Anyone ever try to make a stock from scratch?

Discussion in 'Technical Questions & Information' started by mauserman454, Mar 9, 2005.

  1. mauserman454

    mauserman454 New Member

    Aug 26, 2003
    Upstate NY
    Hi Guys, I just bought a Remington made French Berthier Rifle off of for $125.00. It was partially Sporterized by someone.

    When it arrived I cleaned the bore, and the bore looks almost unfired, so it's really worth saving.

    The metal was untouched, and I've ordered all of the metal pieces I was missing, ie barrel bands, buttplate etc. I found them all except for the front band, which will pop up on e-bay sooner or later...

    However, I'm missing the stock. I'm really coming up short on that one. So I'm thinking I might buy a stock blank, and try to reproduce a stock. I have the sproterized stock to copy the action inletting from, and I've taken some pictures of a unsporterized stock from the internet, inserted them into AutoCad, traced them, and then scaled up the tracing to full size. I can print out the whole stock life size on the plotter at work.

    So I have a pretty good set of blueprints, and a sporterized stock to use as a guide... The few dimensions I'm missing I could probably get from fellow forum members with complete rifles...

    I'm somewhat confident in my skills, I've done a couple of semi inletted boyds stocks before, and they came out well...

    I'm not certain where to start on a whole stock though... Anyone ever try it? Care to share a few pointers? I have a good set of chisels and files.... I'm thinking I might need a barrel channel cutter? Should I get a mill to hog out some of the action area?

    Where is the best place to get a stock blank? We are talking a full length rifle here?

    It make take me a year to complete this project, but I think it will be worth it to see this old gal back to her former glory...

  2. SouthernMoss

    SouthernMoss *Admin Tech Staff*

    Jan 1, 2003
    SW MS

  3. BlueTic

    BlueTic New Member

    Apr 8, 2003
    If you have the old sporterized stock then it is a lot easier. I used a few different end mill bits and even round router bits. If you have a cross slide vice and a drill press you can do without the milling machine (unless you just gotta have one - I'd like one also :D ). The only problem I ran into was having to move the stock around in the vice to get from one end to the other, because I was too cheap to go get a long bed cross slide.. Just a matter of leveling every thing for every move.
    I left the bottom squared with the sides so it set easy in the vice and worked the barrel channel out first and then for the upper portion of the action. Then cut your bottom contour with extra material for sanding which will make your bottom reliefs a little deeper... The only thing else is take out a little at a time and make sure your are square/level in the vice..... Cool project!!!!! :cool: :cool:
  4. mauserman454

    mauserman454 New Member

    Aug 26, 2003
    Upstate NY
    Thanks for the encouragement! Blue Tick, You did a fabulous job on that stock!
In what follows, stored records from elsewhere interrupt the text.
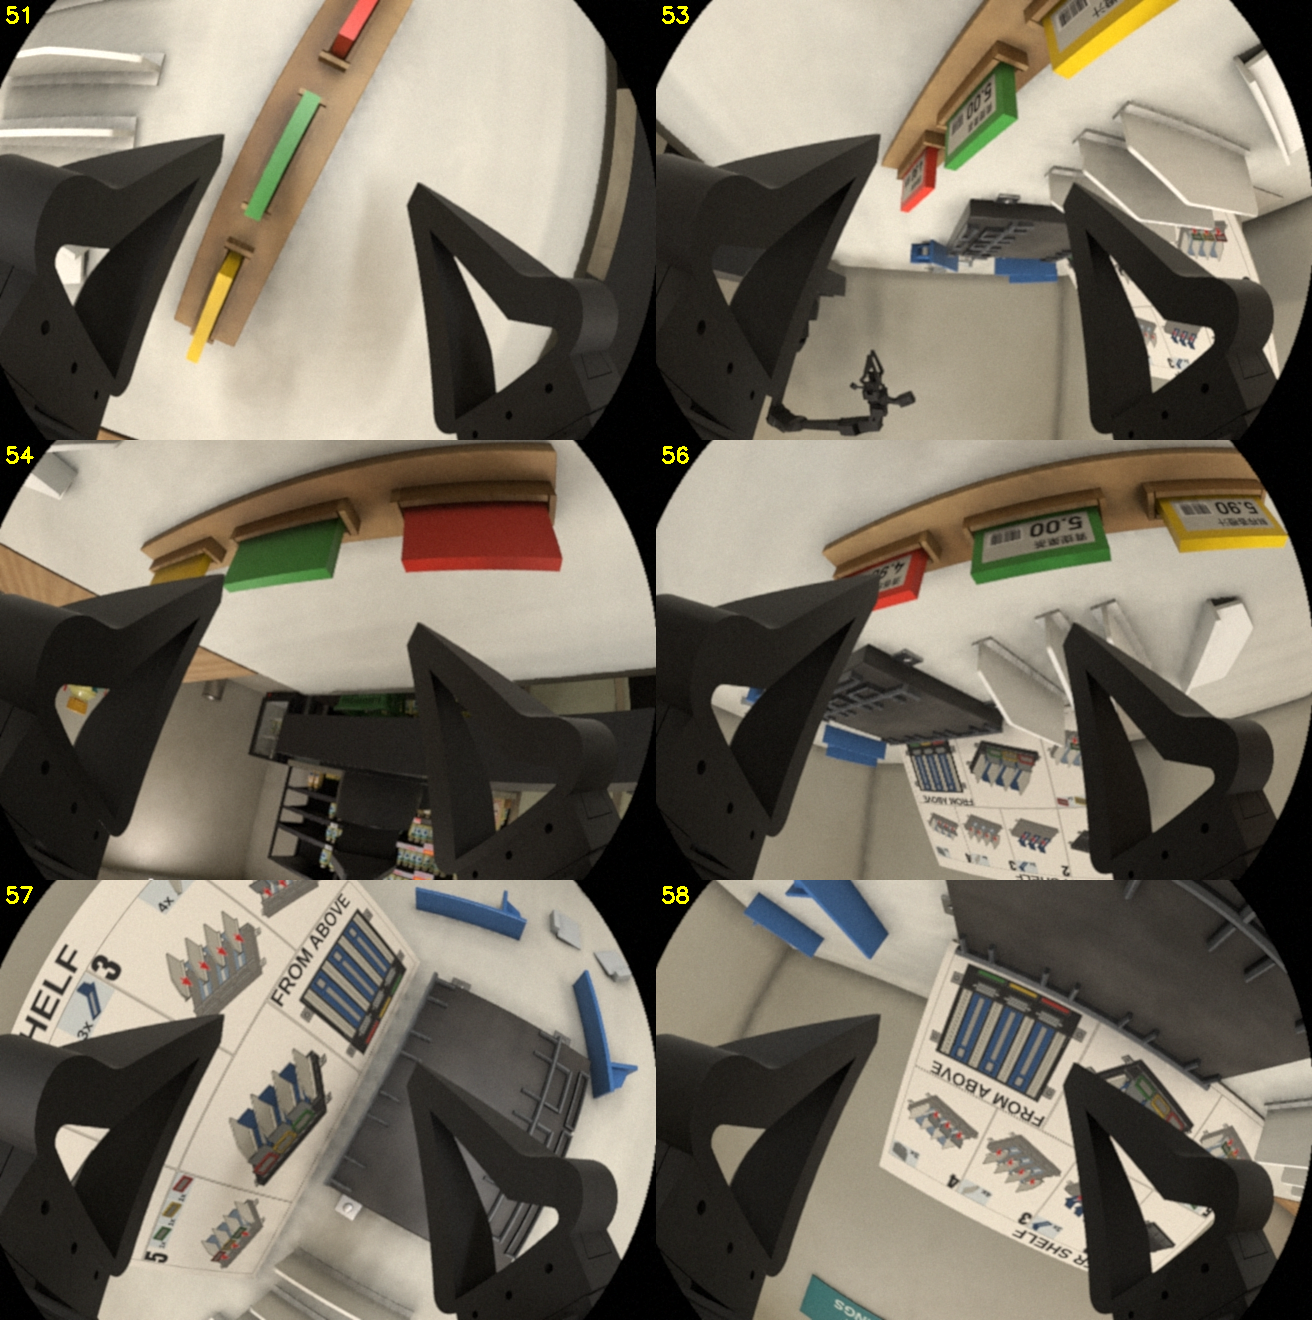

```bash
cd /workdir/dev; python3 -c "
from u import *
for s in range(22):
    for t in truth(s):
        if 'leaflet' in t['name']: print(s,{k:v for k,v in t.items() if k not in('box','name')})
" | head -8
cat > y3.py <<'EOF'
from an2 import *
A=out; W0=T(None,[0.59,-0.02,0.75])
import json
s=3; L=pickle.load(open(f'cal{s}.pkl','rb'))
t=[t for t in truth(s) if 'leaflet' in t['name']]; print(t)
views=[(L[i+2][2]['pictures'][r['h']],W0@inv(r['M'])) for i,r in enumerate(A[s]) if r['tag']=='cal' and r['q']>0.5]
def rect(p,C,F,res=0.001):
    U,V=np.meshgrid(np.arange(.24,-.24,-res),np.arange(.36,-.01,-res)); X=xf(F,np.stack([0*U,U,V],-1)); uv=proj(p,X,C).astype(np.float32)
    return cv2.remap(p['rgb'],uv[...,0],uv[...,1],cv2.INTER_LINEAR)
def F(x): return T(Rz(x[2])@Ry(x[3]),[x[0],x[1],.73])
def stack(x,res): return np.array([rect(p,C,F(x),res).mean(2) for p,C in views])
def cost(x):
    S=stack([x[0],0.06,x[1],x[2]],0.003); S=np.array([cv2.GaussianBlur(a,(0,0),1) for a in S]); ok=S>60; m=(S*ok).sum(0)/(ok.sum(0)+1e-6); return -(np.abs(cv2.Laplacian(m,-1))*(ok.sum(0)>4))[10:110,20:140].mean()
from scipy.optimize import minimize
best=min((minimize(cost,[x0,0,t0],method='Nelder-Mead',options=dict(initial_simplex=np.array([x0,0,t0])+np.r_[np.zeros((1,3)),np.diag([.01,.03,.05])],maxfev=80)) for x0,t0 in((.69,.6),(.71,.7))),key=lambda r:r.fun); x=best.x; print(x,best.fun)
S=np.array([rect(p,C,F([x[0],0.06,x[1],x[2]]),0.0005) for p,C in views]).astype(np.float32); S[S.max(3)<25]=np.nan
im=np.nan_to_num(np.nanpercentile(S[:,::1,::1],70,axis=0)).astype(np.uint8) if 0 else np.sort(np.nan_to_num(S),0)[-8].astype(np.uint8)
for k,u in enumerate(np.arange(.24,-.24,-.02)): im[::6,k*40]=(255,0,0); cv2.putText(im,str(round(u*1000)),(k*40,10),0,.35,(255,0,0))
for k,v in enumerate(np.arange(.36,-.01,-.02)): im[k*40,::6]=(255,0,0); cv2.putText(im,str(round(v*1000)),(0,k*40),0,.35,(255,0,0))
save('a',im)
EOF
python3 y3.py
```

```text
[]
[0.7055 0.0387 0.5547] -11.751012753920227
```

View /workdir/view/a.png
    I've thought about using a mill bit in my drill press as well, but I've also heard never to use a drill press as a milling machine because the spindle bearings are not rated for side loading, thus causing the spindle to quickly wear out??? Is this true? or is walnut easy enough to cut thorugh that it wont matter...

    Last edited: Mar 10, 2005
  5. richbug

    richbug New Member

    Jan 7, 2005
    The cutting of wood with a drill press is no big deal, especially if you endmills are sharp. I made a stock in shop class in high school. I roughed out the shape with a band saw, inletted it with a mill, and removed as much wood as I could with a router before picking up a rasp or sanding on it.
  6. BlueTic

    BlueTic New Member

    Apr 8, 2003
    I agree with Richbug - that as long as you are not hogging out big bites and keep it down to 1/8 -1/16" cuts in the wood then your not putting any pressure on the spindle like you would with metal... keep it in high gear and work slow.
  7. Kasatka

    Kasatka New Member

    Apr 18, 2005
    Hm, the only time I ever tried making my own stock was when I made a slightly modified RPK stock for my Sar-2. I modeled it in MasterCam and used a CNC to hog it out. 30 minutes of sanding later and I was suprised that it looked as good as it did. The plastic stock I had before was more comfortable, but the RPK really makes the AK into a head turner at the range.